The College of New Jersey’s Wind Ensemble and Choirs will perform together for the first time since March 2020, as they present the world premiere of Philadelphia-based composer Rollo Dilworth‘s “Weather” during two evening performances on Oct. 29-30 in the Mildred and Ernest E. Mayo Concert Hall.
The composition sets to music the poem of the same title written by Claudia Rankine, acclaimed author, poet and professor of creative writing at New York University. The poem speaks to our national climate at the intersection of the pandemic and racial injustice — including the George Floyd case in Minneapolis — in June 2020.

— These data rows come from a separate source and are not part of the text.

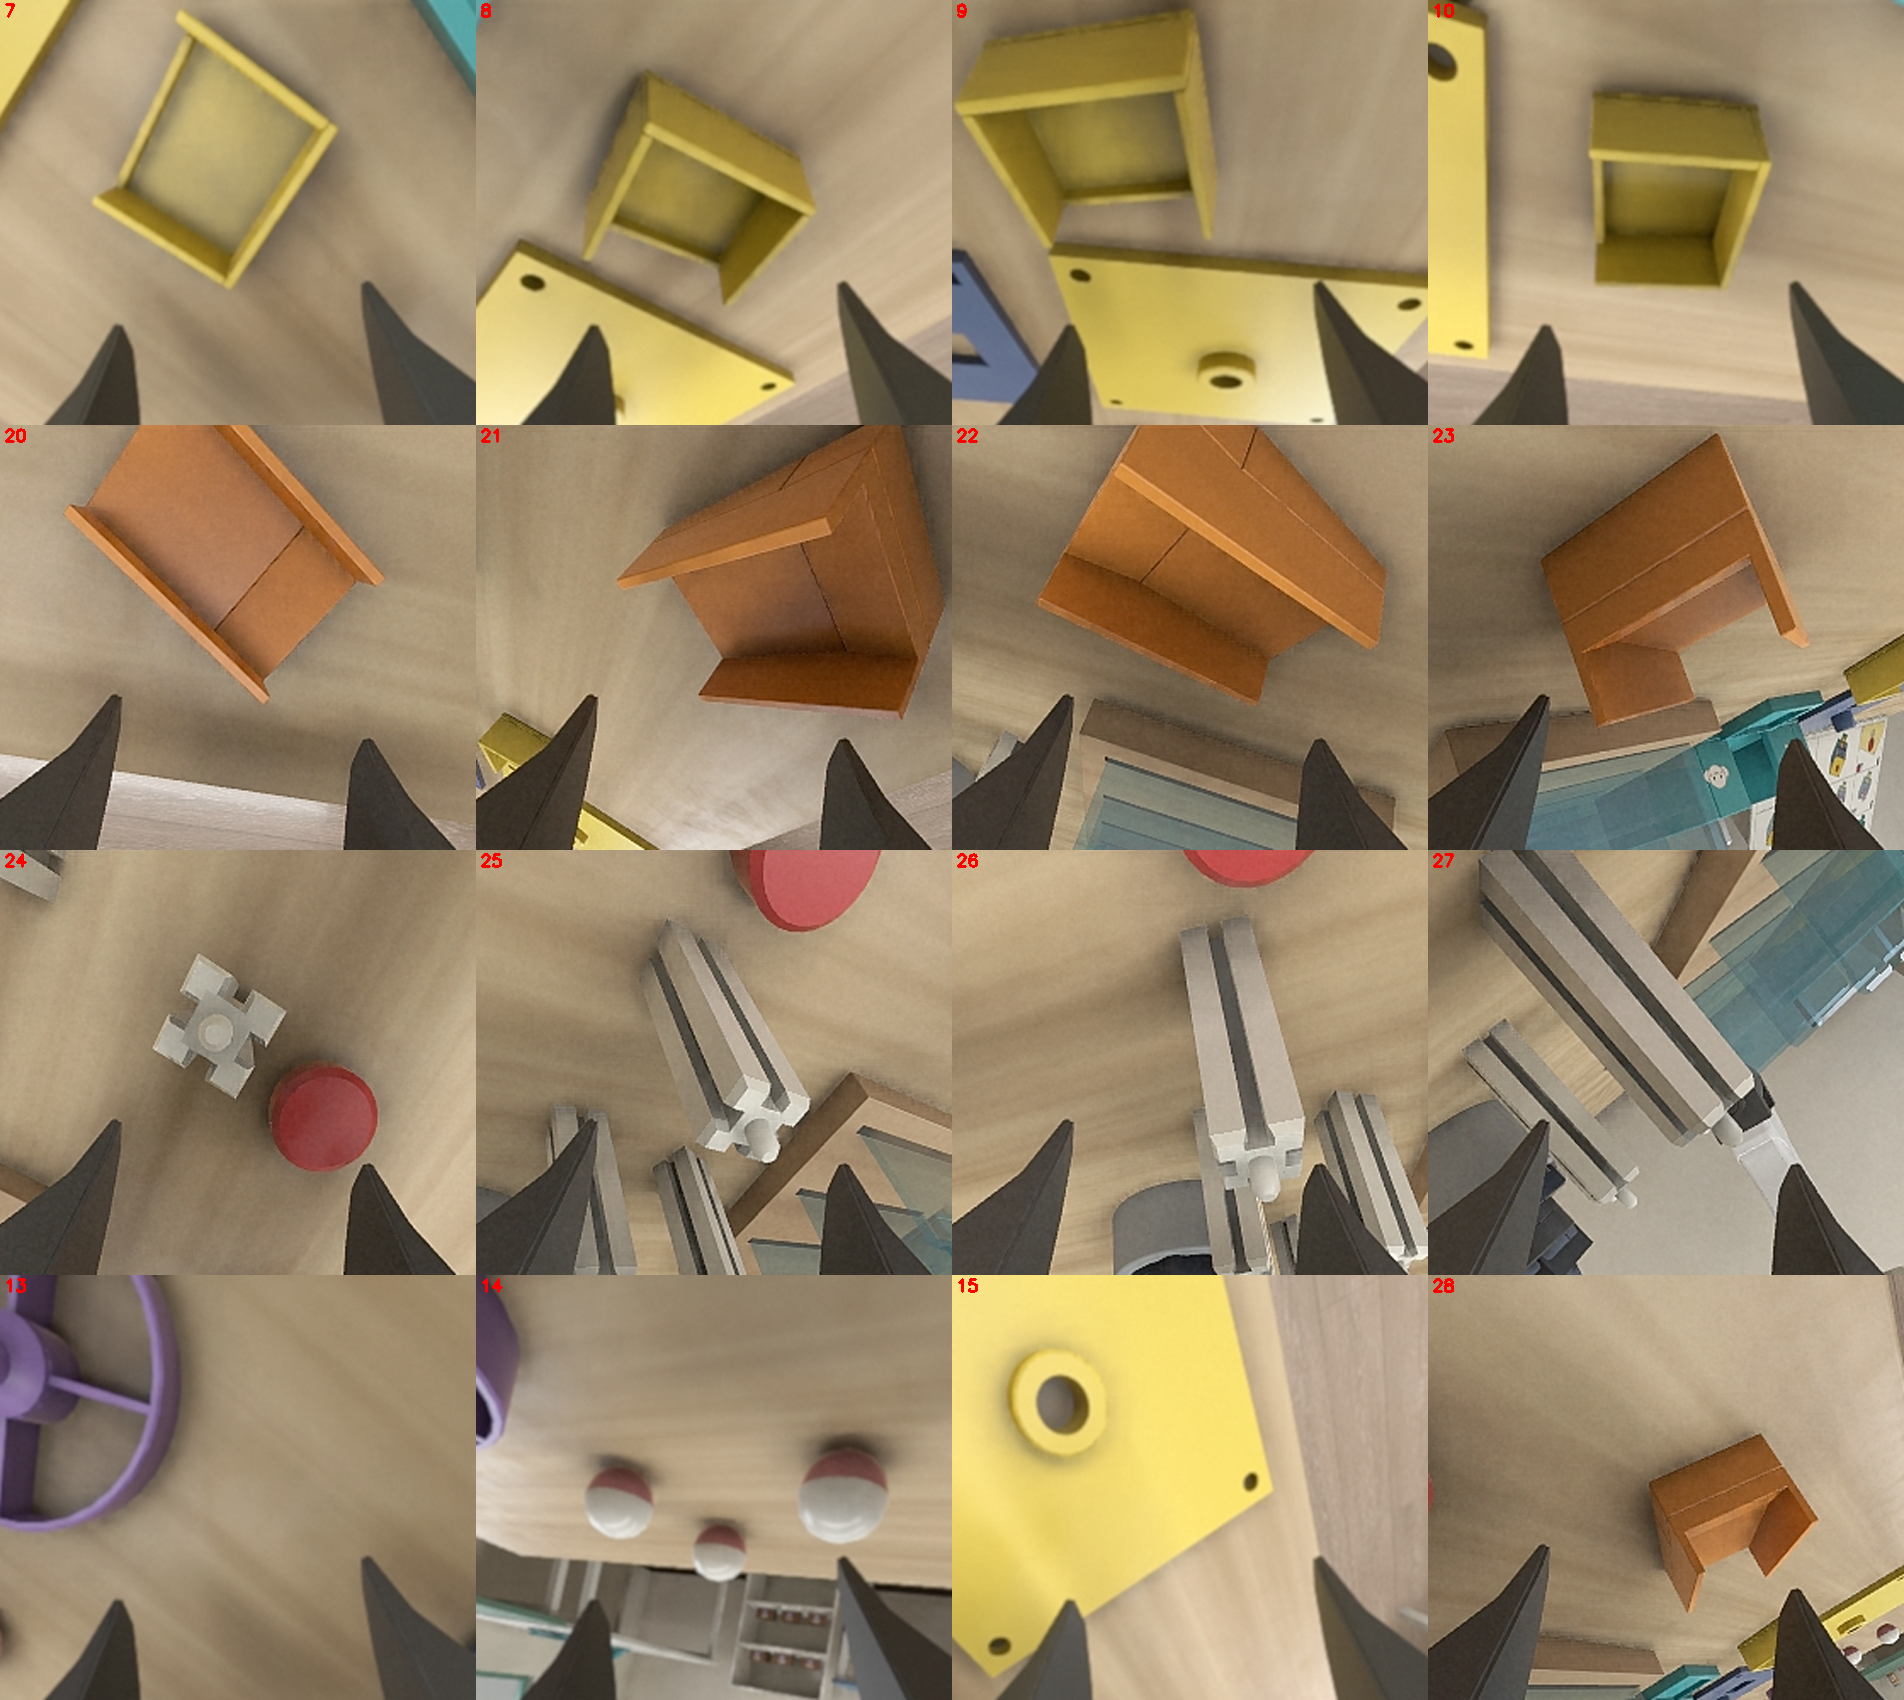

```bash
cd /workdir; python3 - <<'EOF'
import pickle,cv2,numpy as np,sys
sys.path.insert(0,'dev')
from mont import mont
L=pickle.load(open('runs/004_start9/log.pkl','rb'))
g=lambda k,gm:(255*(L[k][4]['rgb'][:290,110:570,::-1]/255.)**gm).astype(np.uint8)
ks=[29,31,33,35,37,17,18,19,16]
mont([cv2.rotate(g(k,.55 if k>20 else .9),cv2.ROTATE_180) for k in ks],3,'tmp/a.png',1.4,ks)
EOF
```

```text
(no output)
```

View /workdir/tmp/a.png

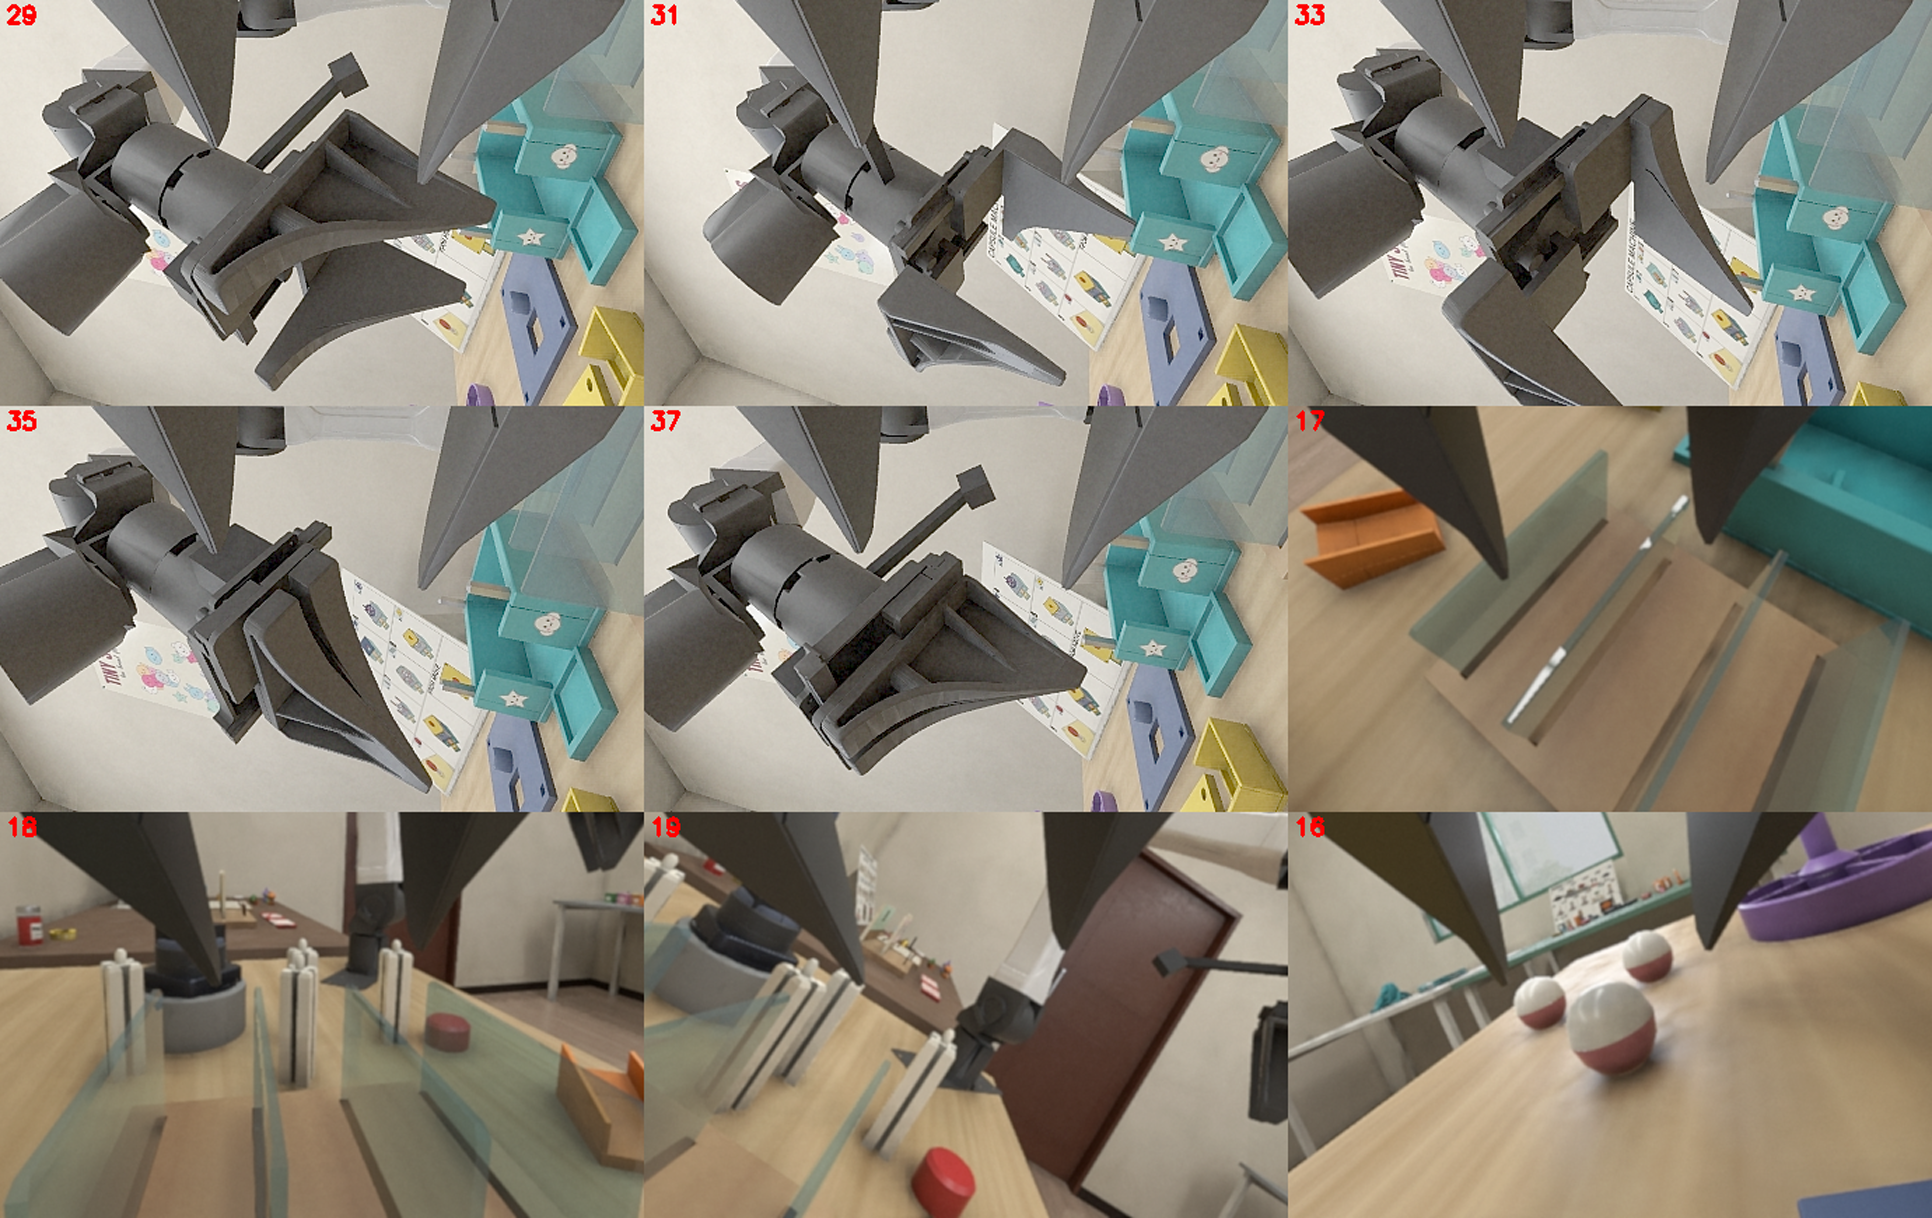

“I am deeply moved that my poem “Weather” has been so carefully, methodically, and brilliantly scored by Rollo Dilworth,” Rankine said. “The translation of poetry into music is a natural conversation in that these mediums share origins in the communication and expression of complex emotions: we use music and poetry to say what cannot be spoken plainly.”
Dilworth, professor of choral music education and vice dean at Temple University’s Boyer College of Music and Dance, conducts the Singing Owls.
“Composing ‘Weather’ is a continuation of my artistic mission to use music as a tool to amplify issues of equity and social justice,” Dilworth said. “The resulting work is both a poetic and musical commentary on a wide range of contemporary societal issues — from those that are culturally specific to those that are humanly universal.”
Watch this video of Dilworth reflecting on “Weather” and his compositional process.
Professor of music and director of choral activities John Leonard, who has performed and conducted several of Dilworth’s compositions, described his work as making a lasting impact on both the musicians and the audience.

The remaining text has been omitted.